When Waitara's Alf Robson first thought about taking part in the "Ironmaori" event last year there were a lot of excuses.
Ironmaori is staged over half- ironman distances, two-kilometre swim, 90km cycle and 21.1km run, and is designed to encourage Maori to live a healthier lifestyle.
Sport Taranaki has organised a taster event to be held in Waitara in April.
Mr Robson, 46, said he had been keen to do the cycling leg as part of a team and was trying to talk his younger brother into doing the swim, but there were a lot of reasons not to attempt the gruelling event.
"I had started cycling but I was certainly not breaking any speed records."
However, after watching a programme showing previous competitors in the event, some of whom were extremely overweight, his mind was made up.
"By the end of the documentary there were no excuses left," Mr Robson said.
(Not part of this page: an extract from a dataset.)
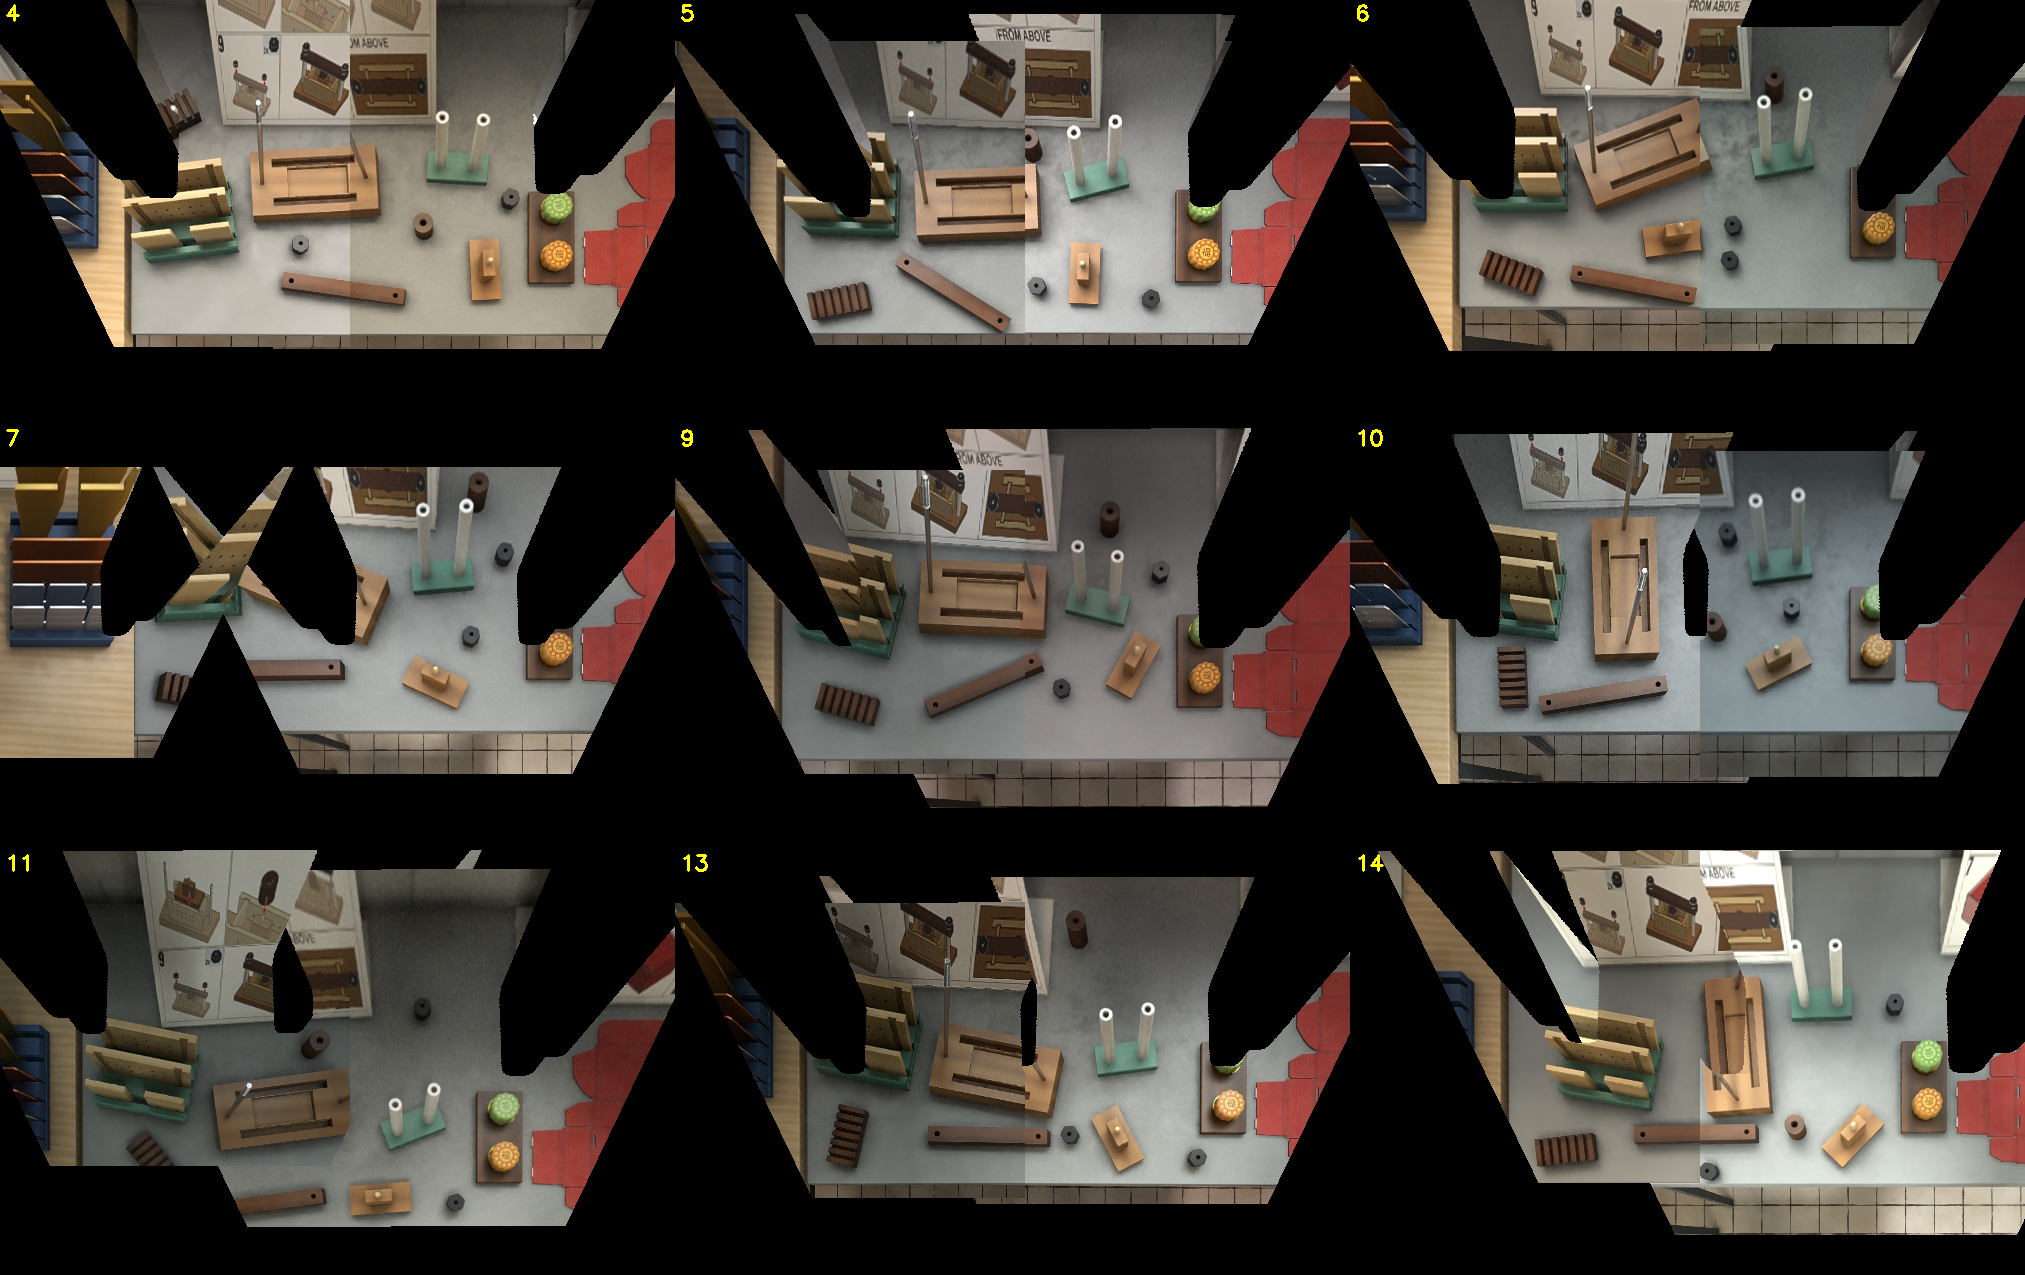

He took part and completed the 90km in the 2012 event.
"It was inspirational; all of the competitors were supporting each other and encouraging each other.
"You get to the point where you want to flag it and [are] thinking about getting off the bike, and someone would say 'You can't give up now'; it was just the little bit of juice that you needed to pick you up."
Mr Robson, who was cycling up to 100km a week in training, said he was overwhelmed by a mix of euphoria and emotions when he crossed the line.
"Mate, it was like winning an Olympic gold medal."
He now wants to do the entire event solo.
"I jumped in the pool the other morning and I couldn't swim two metres but I couldn't bike two metres two years ago."
Ironmaori was the brainchild of Heather Skipworth and Missy Mackey and was first run in 2009.
The Waitara event, to be held on April 6, will not be run over the half-ironman distances. It will involve a 300m swim, 10km cycle and 2.5km walk or run, or competitors can double it up for more of a challenge.
A shorter event will be held for children aged 7 to 12 on Friday, April 5.
Sport Taranaki chief executive Howie Tamati said it was a real coup to be able to hold the event.
"This is not an elite event; it is all about changing your lifestyle," Mr Tamati said.
It was not aimed at hardcore athletes but at getting ordinary people engaged in exercise.
"Getting them off the couch in a way that has been proven to be really beneficial and successful to people.
"They can compete as an individual, they can compete as a team or they can compete as an iwi or whanau."
Mr Tamati said the event was open to anybody, not just Maori, but urged people to register as soon as possible to avoid disappointment.